Short Answer
A defaulted constructor should have the same generated assembly as the equivalent initializer constructor provided that the author includes the correct constexpr and noexcept statuses.
I suspect the "can be more efficient" is referring to the fact that, in general, it will generate more optimal code than the equivalent developer-authored one that misses opportunities such as inline, constexpr, and noexcept.
Long Answer
An important feature that defaulted constructors perform is that they interpret and deduce the correct status for both constexpr and noexcept
This is something that many C++ developers do not specify, or may not specify correctly. Since Core Guidelines targets both new and old C++ developers, this is likely why the "optimization" is being mentioned.
The constexpr and noexcept statuses may affect code generation in different ways:
constexpr constructors ensure that invocations of a constructor from values yielded from constant expressions will also yield a constant expression. This can allow things like static values that are not constant to not actually require a constructor invocation (e.g. no static initialize overhead or locking required). Note: this works for types that are not, themselves, able to exist in a constexpr context -- as long as the constexprness of the constructor is well-formed.

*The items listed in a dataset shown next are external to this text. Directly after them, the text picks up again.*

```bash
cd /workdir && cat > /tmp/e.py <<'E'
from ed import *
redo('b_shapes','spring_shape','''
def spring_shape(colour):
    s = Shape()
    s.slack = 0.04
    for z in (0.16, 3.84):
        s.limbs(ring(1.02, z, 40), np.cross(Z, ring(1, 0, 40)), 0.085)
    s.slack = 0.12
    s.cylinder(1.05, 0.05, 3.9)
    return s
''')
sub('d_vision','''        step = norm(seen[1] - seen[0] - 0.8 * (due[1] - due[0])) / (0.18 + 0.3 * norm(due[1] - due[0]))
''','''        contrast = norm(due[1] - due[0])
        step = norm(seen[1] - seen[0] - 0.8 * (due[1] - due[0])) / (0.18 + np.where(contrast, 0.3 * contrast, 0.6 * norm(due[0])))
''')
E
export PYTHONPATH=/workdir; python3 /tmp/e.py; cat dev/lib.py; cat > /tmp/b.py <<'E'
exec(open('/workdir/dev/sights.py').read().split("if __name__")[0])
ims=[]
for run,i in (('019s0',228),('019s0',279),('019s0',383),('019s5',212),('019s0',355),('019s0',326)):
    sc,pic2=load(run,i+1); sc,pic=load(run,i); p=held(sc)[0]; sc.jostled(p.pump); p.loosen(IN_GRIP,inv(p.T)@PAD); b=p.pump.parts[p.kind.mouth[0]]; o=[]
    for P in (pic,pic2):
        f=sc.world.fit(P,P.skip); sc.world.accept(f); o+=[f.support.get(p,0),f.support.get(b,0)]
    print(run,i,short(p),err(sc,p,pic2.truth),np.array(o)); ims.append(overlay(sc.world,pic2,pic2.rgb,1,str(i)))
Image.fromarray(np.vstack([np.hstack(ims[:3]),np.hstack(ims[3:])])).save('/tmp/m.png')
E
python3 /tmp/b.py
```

noexcept may generate better assembly of consuming code since the compiler may assume that no exceptions may occur (and thus no stack-unwinding code is necessary). Additionally, utilities such as templates that check for std::is_nothrow_constructible... may generate more optimal code paths.

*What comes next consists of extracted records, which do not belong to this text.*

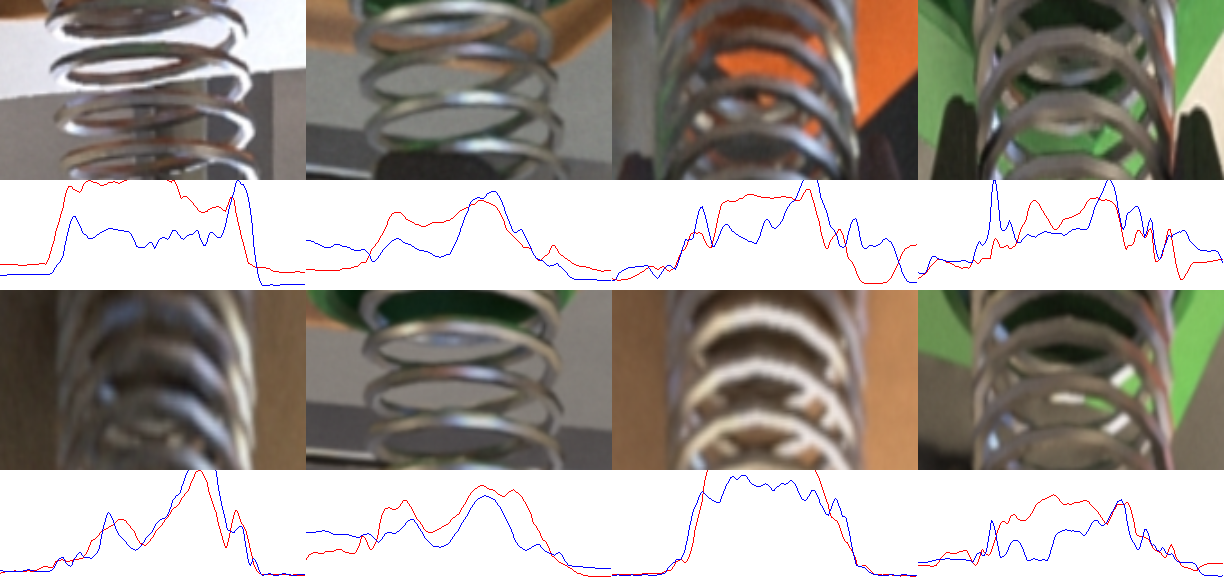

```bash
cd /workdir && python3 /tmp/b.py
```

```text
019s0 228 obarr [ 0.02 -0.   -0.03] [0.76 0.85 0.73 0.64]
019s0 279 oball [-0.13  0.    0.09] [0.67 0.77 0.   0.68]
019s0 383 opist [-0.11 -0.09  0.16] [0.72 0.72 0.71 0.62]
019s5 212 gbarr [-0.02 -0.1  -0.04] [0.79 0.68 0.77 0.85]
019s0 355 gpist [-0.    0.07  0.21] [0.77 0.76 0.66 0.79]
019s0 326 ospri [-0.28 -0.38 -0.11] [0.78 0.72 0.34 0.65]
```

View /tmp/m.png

Outside of that, defaulted constructors defined in the class-body also make their definitions visible to the caller -- which allows for better inlining (which, again, may otherwise be a missed-opportunity for an optimization).

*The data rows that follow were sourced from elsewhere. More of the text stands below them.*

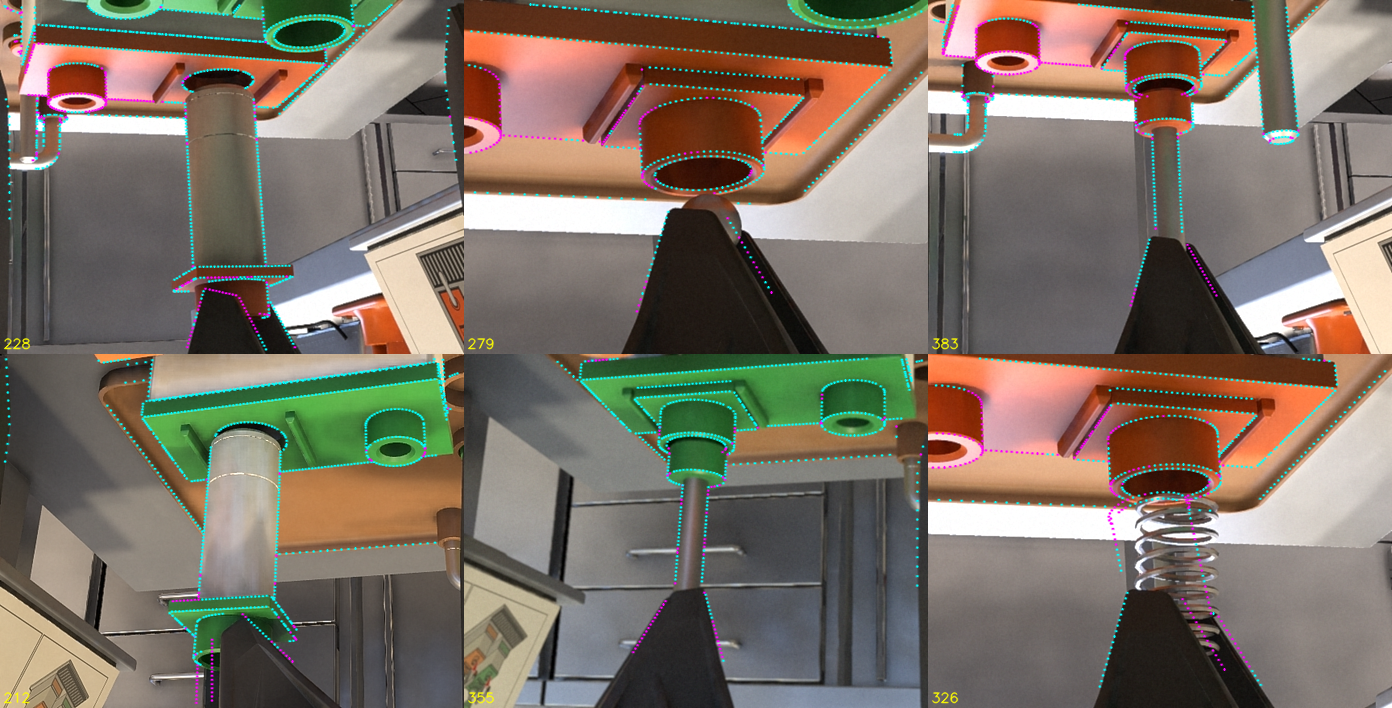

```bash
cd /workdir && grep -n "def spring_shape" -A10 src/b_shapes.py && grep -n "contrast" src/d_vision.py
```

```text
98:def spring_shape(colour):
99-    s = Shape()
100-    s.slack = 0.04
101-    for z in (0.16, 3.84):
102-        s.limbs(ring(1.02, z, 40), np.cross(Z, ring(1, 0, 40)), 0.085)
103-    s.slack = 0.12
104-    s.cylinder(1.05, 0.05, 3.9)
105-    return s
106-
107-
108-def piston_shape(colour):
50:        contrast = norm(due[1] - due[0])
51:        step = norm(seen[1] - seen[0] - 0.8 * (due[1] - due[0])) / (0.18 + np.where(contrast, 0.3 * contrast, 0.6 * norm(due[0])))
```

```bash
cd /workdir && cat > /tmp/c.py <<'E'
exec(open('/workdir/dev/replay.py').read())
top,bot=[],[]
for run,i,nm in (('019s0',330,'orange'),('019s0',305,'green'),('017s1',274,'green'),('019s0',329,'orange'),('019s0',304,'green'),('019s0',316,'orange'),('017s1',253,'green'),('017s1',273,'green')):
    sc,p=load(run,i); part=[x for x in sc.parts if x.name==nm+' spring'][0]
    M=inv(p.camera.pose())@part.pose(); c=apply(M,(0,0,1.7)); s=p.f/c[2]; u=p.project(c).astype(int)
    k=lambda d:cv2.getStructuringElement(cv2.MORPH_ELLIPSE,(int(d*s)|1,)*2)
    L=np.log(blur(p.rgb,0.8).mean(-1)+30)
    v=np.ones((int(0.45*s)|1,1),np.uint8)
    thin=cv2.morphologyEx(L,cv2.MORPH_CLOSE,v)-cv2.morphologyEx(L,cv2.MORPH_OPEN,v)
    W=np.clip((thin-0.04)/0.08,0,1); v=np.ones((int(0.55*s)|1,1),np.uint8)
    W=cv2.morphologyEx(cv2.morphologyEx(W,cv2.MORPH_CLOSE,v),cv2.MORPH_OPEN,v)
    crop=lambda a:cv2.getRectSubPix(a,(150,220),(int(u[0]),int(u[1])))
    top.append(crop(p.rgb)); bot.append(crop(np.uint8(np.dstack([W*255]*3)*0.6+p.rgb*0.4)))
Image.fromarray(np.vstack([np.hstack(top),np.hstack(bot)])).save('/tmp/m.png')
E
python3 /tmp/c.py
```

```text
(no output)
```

The examples in the Core Guidelines don't demonstrate these optimizations very well. However, consider the following example, which illustrates a realistic example that can benefit from defaulting:
class Foo {
int a;
std::unique_ptr<int> b;
public:
Foo() : a{42}, b{nullptr}{}
};
In this example, the following are true:
- A construction of
Foo{} is not a constant expression
- Construction of
Foo{} is not noexcept
Contrast this to:
class Foo {
int a = 42;
std::unique_ptr<int> b = nullptr;
public:
Foo() = default;
};
On the surface, this appears to be the same. But suddenly, the following now changes:
Foo{} is constexpr, because std::unique_ptr's std::nullptr_t constructor is constexpr (even though std::unique_ptr cannot be used in a full constant expression)
Foo{} is a noexcept expression
You can compare the generated assembly with this Live Example. Note that the default case does not require any instructions to initialize foo; instead it simply assigns the values as constants through compiler directive (even though the value is not constant).
Of course, this could also be written:
class Foo {
int a;
std::unique_ptr<int> b;
public:
constexpr Foo() noexcept :a{42}, b{nullptr};
};
However, this requires prior knowledge that Foo is able to be both constexpr and noexcept. Getting this wrong can lead to problems. Worse yet, as code evolves over time, the constexpr/noexcept state may become incorrect -- and this is something that defaulting the constructor would have caught.
Using default also has the added benefit that, as code evolves, it may add constexpr/noexcept where it becomes possible -- such as when the standard library adds more constexpr support. This last point is something that would otherwise be a manual process every time code changes for the author.
Triviality
If you take away the use of in-class member initializers, then there is one last worthwhile point mentioning: there is no way in code to achieve triviality unless it gets compiler-generated (such as through defaulted constructors).
class Bar {
int a;
public:
Bar() = default; // Bar{} is trivial!
};
Triviality offers a whole different direction on potential optimizations, since a trivial default-constructor requires no action on the compiler. This allows the compiler to omit any Bar{} entirely if it sees that the object is later overwritten.